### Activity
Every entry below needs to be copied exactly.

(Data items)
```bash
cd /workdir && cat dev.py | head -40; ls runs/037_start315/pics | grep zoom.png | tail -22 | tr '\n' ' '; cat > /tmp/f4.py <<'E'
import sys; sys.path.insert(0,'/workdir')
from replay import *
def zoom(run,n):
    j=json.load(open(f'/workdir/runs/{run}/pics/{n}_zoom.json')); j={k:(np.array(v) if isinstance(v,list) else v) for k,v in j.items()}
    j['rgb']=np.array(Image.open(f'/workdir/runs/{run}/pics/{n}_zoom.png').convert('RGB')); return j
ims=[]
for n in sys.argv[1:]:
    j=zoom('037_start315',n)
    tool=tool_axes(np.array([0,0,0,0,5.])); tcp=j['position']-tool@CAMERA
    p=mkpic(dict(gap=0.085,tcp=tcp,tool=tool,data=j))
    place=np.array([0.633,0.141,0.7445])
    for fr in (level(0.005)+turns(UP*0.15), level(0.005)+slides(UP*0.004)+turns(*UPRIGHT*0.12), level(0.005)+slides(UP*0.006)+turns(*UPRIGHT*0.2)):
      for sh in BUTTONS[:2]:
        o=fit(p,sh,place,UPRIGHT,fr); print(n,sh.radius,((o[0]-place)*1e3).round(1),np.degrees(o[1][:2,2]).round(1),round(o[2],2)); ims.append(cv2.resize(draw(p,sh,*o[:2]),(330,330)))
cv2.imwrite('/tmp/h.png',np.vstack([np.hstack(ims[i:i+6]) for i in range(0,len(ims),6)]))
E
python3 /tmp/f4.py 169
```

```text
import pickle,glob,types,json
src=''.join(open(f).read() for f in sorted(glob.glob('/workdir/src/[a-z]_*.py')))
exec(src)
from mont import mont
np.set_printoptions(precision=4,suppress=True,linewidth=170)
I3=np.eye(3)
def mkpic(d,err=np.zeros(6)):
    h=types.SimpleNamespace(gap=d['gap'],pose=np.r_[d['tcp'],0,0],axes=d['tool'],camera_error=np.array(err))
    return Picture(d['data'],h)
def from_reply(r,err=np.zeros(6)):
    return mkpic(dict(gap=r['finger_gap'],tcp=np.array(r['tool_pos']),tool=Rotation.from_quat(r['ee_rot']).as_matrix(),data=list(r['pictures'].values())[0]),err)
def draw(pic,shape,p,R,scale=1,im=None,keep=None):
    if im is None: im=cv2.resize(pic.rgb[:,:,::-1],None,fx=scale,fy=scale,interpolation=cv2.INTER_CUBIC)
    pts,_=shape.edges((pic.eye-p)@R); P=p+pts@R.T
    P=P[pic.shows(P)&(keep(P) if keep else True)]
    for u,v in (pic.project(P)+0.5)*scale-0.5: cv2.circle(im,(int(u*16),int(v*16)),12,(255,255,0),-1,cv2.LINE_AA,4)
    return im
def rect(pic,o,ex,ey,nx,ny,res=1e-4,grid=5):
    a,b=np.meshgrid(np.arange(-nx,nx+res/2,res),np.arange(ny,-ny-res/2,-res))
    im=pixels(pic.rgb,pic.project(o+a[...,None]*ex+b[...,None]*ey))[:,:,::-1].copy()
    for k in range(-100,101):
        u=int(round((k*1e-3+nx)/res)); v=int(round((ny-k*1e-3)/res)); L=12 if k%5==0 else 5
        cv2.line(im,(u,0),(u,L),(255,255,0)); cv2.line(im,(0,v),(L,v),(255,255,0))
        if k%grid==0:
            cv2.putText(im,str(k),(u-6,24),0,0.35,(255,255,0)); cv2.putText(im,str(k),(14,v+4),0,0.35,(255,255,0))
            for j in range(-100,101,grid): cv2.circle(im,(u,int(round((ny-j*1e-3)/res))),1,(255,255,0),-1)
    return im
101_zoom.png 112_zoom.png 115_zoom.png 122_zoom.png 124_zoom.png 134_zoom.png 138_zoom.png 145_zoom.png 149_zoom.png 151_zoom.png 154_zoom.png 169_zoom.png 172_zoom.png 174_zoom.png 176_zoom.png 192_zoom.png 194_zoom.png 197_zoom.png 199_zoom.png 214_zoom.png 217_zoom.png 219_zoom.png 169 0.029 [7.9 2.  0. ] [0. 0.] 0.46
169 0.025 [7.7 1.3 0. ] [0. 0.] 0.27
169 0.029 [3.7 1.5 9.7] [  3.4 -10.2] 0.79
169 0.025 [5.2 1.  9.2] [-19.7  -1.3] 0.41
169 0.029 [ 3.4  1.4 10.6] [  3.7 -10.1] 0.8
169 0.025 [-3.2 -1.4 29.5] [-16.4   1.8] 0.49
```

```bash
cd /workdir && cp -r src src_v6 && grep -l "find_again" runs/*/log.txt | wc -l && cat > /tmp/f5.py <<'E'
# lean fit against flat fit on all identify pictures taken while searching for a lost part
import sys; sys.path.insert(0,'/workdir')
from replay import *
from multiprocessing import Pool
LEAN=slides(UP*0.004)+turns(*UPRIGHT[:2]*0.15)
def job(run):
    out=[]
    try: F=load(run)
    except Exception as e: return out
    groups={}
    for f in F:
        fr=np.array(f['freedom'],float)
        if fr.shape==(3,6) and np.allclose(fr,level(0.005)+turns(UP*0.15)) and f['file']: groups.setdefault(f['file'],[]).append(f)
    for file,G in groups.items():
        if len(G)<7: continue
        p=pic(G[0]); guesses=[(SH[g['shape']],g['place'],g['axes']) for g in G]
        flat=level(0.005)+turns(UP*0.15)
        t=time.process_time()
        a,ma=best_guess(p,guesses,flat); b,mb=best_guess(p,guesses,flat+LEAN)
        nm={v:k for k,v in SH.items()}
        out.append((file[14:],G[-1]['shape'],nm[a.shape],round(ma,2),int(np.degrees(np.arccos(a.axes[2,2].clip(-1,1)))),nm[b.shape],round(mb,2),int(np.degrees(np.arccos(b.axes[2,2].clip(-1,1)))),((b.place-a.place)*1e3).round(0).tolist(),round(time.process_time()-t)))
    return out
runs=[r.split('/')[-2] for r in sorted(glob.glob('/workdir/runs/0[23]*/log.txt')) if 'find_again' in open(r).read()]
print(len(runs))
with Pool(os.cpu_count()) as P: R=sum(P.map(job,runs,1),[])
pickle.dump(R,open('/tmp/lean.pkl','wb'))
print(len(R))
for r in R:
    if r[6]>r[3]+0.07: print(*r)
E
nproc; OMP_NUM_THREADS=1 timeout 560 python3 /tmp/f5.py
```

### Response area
```bash
cd /workdir && cat dev.py | head -40; ls runs/037_start315/pics | grep zoom.png | tail -22 | tr '\n' ' '; cat > /tmp/f4.py <<'E'
import sys; sys.path.insert(0,'/workdir')
from replay import *
def zoom(run,n):
    j=json.load(open(f'/workdir/runs/{run}/pics/{n}_zoom.json')); j={k:(np.array(v) if isinstance(v,list) else v) for k,v in j.items()}
    j['rgb']=np.array(Image.open(f'/workdir/runs/{run}/pics/{n}_zoom.png').convert('RGB')); return j
ims=[]
for n in sys.argv[1:]:
    j=zoom('037_start315',n)
    tool=tool_axes(np.array([0,0,0,0,5.])); tcp=j['position']-tool@CAMERA
    p=mkpic(dict(gap=0.085,tcp=tcp,tool=tool,data=j))
    place=np.array([0.633,0.141,0.7445])
    for fr in (level(0.005)+turns(UP*0.15), level(0.005)+slides(UP*0.004)+turns(*UPRIGHT*0.12), level(0.005)+slides(UP*0.006)+turns(*UPRIGHT*0.2)):
      for sh in BUTTONS[:2]:
        o=fit(p,sh,place,UPRIGHT,fr); print(n,sh.radius,((o[0]-place)*1e3).round(1),np.degrees(o[1][:2,2]).round(1),round(o[2],2)); ims.append(cv2.resize(draw(p,sh,*o[:2]),(330,330)))
cv2.imwrite('/tmp/h.png',np.vstack([np.hstack(ims[i:i+6]) for i in range(0,len(ims),6)]))
E
python3 /tmp/f4.py 169
```

```text
import pickle,glob,types,json
src=''.join(open(f).read() for f in sorted(glob.glob('/workdir/src/[a-z]_*.py')))
exec(src)
from mont import mont
np.set_printoptions(precision=4,suppress=True,linewidth=170)
I3=np.eye(3)
def mkpic(d,err=np.zeros(6)):
    h=types.SimpleNamespace(gap=d['gap'],pose=np.r_[d['tcp'],0,0],axes=d['tool'],camera_error=np.array(err))
    return Picture(d['data'],h)
def from_reply(r,err=np.zeros(6)):
    return mkpic(dict(gap=r['finger_gap'],tcp=np.array(r['tool_pos']),tool=Rotation.from_quat(r['ee_rot']).as_matrix(),data=list(r['pictures'].values())[0]),err)
def draw(pic,shape,p,R,scale=1,im=None,keep=None):
    if im is None: im=cv2.resize(pic.rgb[:,:,::-1],None,fx=scale,fy=scale,interpolation=cv2.INTER_CUBIC)
    pts,_=shape.edges((pic.eye-p)@R); P=p+pts@R.T
    P=P[pic.shows(P)&(keep(P) if keep else True)]
    for u,v in (pic.project(P)+0.5)*scale-0.5: cv2.circle(im,(int(u*16),int(v*16)),12,(255,255,0),-1,cv2.LINE_AA,4)
    return im
def rect(pic,o,ex,ey,nx,ny,res=1e-4,grid=5):
    a,b=np.meshgrid(np.arange(-nx,nx+res/2,res),np.arange(ny,-ny-res/2,-res))
    im=pixels(pic.rgb,pic.project(o+a[...,None]*ex+b[...,None]*ey))[:,:,::-1].copy()
    for k in range(-100,101):
        u=int(round((k*1e-3+nx)/res)); v=int(round((ny-k*1e-3)/res)); L=12 if k%5==0 else 5
        cv2.line(im,(u,0),(u,L),(255,255,0)); cv2.line(im,(0,v),(L,v),(255,255,0))
        if k%grid==0:
            cv2.putText(im,str(k),(u-6,24),0,0.35,(255,255,0)); cv2.putText(im,str(k),(14,v+4),0,0.35,(255,255,0))
            for j in range(-100,101,grid): cv2.circle(im,(u,int(round((ny-j*1e-3)/res))),1,(255,255,0),-1)
    return im
101_zoom.png 112_zoom.png 115_zoom.png 122_zoom.png 124_zoom.png 134_zoom.png 138_zoom.png 145_zoom.png 149_zoom.png 151_zoom.png 154_zoom.png 169_zoom.png 172_zoom.png 174_zoom.png 176_zoom.png 192_zoom.png 194_zoom.png 197_zoom.png 199_zoom.png 214_zoom.png 217_zoom.png 219_zoom.png 169 0.029 [7.9 2.  0. ] [0. 0.] 0.46
169 0.025 [7.7 1.3 0. ] [0. 0.] 0.27
169 0.029 [3.7 1.5 9.7] [  3.4 -10.2] 0.79
169 0.025 [5.2 1.  9.2] [-19.7  -1.3] 0.41
169 0.029 [ 3.4  1.4 10.6] [  3.7 -10.1] 0.8
169 0.025 [-3.2 -1.4 29.5] [-16.4   1.8] 0.49
```

```bash
cd /workdir && cp -r src src_v6 && grep -l "find_again" runs/*/log.txt | wc -l && cat > /tmp/f5.py <<'E'
# lean fit against flat fit on all identify pictures taken while searching for a lost part
import sys; sys.path.insert(0,'/workdir')
from replay import *
from multiprocessing import Pool
LEAN=slides(UP*0.004)+turns(*UPRIGHT[:2]*0.15)
def job(run):
    out=[]
    try: F=load(run)
    except Exception as e: return out
    groups={}
    for f in F:
        fr=np.array(f['freedom'],float)
        if fr.shape==(3,6) and np.allclose(fr,level(0.005)+turns(UP*0.15)) and f['file']: groups.setdefault(f['file'],[]).append(f)
    for file,G in groups.items():
        if len(G)<7: continue
        p=pic(G[0]); guesses=[(SH[g['shape']],g['place'],g['axes']) for g in G]
        flat=level(0.005)+turns(UP*0.15)
        t=time.process_time()
        a,ma=best_guess(p,guesses,flat); b,mb=best_guess(p,guesses,flat+LEAN)
        nm={v:k for k,v in SH.items()}
        out.append((file[14:],G[-1]['shape'],nm[a.shape],round(ma,2),int(np.degrees(np.arccos(a.axes[2,2].clip(-1,1)))),nm[b.shape],round(mb,2),int(np.degrees(np.arccos(b.axes[2,2].clip(-1,1)))),((b.place-a.place)*1e3).round(0).tolist(),round(time.process_time()-t)))
    return out
runs=[r.split('/')[-2] for r in sorted(glob.glob('/workdir/runs/0[23]*/log.txt')) if 'find_again' in open(r).read()]
print(len(runs))
with Pool(os.cpu_count()) as P: R=sum(P.map(job,runs,1),[])
pickle.dump(R,open('/tmp/lean.pkl','wb'))
print(len(R))
for r in R:
    if r[6]>r[3]+0.07: print(*r)
E
nproc; OMP_NUM_THREADS=1 timeout 560 python3 /tmp/f5.py
```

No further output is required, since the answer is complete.